Angelo Foley : Un peu des deux à vrai dire. Je fais des ateliers et des conférences sur comment combattre sa peur et la dépasser. J’ai étudié l’intelligence émotionnelle et relationnelle donc les mécanismes de la peur, ça me parle, oui. Mais, à l’origine, je l’ai fait pour moi. Je ne trouvais aucun endroit où on pouvait en parler. Et j’avais aussi envie de pouvoir exprimer celles que je pouvais ressentir. Le premier post du compte Balancetapeur, c’est d’ailleurs ça, mes peurs personnelles. Évidemment, je n’avais aucune idée du résultat. C’était un coup de poker. Mais c’est comme ça que ça a commencé.

Est-ce que selon toi les gens se sentent plus libres de parler sur Instagram ?
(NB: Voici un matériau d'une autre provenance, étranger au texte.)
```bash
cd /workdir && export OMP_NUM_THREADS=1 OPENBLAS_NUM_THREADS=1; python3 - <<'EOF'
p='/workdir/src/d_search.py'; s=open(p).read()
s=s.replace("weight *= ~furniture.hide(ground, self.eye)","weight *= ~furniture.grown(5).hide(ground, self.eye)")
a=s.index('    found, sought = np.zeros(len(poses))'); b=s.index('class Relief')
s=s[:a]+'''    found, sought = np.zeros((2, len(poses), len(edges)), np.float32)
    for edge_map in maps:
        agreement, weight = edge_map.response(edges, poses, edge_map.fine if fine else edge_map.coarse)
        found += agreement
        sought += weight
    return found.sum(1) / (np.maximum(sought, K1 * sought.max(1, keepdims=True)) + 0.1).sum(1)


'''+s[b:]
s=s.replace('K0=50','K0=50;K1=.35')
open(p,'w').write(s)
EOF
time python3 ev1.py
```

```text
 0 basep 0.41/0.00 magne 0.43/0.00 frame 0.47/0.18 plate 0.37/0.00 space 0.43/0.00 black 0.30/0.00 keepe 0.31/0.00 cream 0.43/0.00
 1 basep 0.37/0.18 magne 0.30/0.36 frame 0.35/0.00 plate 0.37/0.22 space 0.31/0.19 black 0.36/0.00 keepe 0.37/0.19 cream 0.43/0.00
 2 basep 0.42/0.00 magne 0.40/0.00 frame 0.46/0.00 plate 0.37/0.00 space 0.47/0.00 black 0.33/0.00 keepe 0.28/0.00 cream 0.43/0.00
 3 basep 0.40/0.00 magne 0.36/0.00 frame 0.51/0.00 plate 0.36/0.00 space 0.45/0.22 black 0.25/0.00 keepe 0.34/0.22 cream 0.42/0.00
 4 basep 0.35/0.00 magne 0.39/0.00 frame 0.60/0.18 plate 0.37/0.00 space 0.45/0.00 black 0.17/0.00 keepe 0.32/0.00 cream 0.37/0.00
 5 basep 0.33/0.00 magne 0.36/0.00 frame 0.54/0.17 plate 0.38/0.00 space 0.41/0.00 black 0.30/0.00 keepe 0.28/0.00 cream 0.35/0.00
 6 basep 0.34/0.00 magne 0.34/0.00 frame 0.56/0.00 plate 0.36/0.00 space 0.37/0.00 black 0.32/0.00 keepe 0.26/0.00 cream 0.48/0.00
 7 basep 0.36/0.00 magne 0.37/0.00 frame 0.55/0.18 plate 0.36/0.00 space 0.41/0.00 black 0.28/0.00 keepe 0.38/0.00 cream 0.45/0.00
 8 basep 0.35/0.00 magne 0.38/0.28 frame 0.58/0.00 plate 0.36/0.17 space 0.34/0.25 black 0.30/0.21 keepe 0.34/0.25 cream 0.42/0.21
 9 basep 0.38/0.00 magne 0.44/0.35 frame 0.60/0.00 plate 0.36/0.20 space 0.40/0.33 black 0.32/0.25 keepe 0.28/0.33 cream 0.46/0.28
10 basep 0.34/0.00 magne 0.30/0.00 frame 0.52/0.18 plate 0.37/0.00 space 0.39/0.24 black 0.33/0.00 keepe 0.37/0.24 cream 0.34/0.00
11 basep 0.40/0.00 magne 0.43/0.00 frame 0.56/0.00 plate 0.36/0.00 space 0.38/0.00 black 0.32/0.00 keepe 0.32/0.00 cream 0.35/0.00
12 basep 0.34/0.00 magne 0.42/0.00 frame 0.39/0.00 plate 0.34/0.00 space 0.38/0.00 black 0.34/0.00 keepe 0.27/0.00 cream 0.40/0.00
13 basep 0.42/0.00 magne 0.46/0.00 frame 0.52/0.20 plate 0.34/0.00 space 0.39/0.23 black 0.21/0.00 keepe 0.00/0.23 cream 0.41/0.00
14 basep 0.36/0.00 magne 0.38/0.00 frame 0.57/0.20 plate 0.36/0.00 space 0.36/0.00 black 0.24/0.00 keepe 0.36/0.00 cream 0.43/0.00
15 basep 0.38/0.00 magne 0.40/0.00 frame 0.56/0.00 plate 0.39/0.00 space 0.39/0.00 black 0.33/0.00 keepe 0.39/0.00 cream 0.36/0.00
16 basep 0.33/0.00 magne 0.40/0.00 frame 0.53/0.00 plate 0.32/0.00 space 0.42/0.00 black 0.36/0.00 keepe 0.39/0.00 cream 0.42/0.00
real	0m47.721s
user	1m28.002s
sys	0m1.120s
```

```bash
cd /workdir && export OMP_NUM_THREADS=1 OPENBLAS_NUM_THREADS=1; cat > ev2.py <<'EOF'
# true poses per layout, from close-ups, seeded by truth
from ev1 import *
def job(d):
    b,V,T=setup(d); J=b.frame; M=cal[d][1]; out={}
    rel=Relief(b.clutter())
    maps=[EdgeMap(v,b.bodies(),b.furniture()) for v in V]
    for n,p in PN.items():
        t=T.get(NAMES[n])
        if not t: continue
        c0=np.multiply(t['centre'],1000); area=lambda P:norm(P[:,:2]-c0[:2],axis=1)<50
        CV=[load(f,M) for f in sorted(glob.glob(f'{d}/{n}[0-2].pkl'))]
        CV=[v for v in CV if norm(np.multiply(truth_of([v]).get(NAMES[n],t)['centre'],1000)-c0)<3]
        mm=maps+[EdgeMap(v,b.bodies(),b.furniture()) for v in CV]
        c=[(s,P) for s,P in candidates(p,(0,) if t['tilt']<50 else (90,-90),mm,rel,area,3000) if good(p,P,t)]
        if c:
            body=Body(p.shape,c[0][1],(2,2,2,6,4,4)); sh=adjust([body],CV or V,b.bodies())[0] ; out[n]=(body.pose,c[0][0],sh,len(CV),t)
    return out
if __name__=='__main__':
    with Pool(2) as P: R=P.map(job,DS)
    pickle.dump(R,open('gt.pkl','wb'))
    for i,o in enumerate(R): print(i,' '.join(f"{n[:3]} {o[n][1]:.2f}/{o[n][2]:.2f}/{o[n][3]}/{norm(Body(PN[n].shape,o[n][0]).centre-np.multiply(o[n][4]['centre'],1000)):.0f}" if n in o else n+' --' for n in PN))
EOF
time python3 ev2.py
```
Angelo Foley : Oui, je pense. Vous avez un pseudonyme, l’anonymat aide beaucoup à délier les langues, à mettre les gens en confiance. On a moins peur du jugement.

Ce qui m’a le plus surprise, c’est la notion de « safe space » sur ton compte. Pas de troll, pas de haine. Les gens se répondent même entre eux. Il y a une bienveillance ambiante qui détonne avec beaucoup de threads Twitter par exemple où la haine et la violence sont de mises.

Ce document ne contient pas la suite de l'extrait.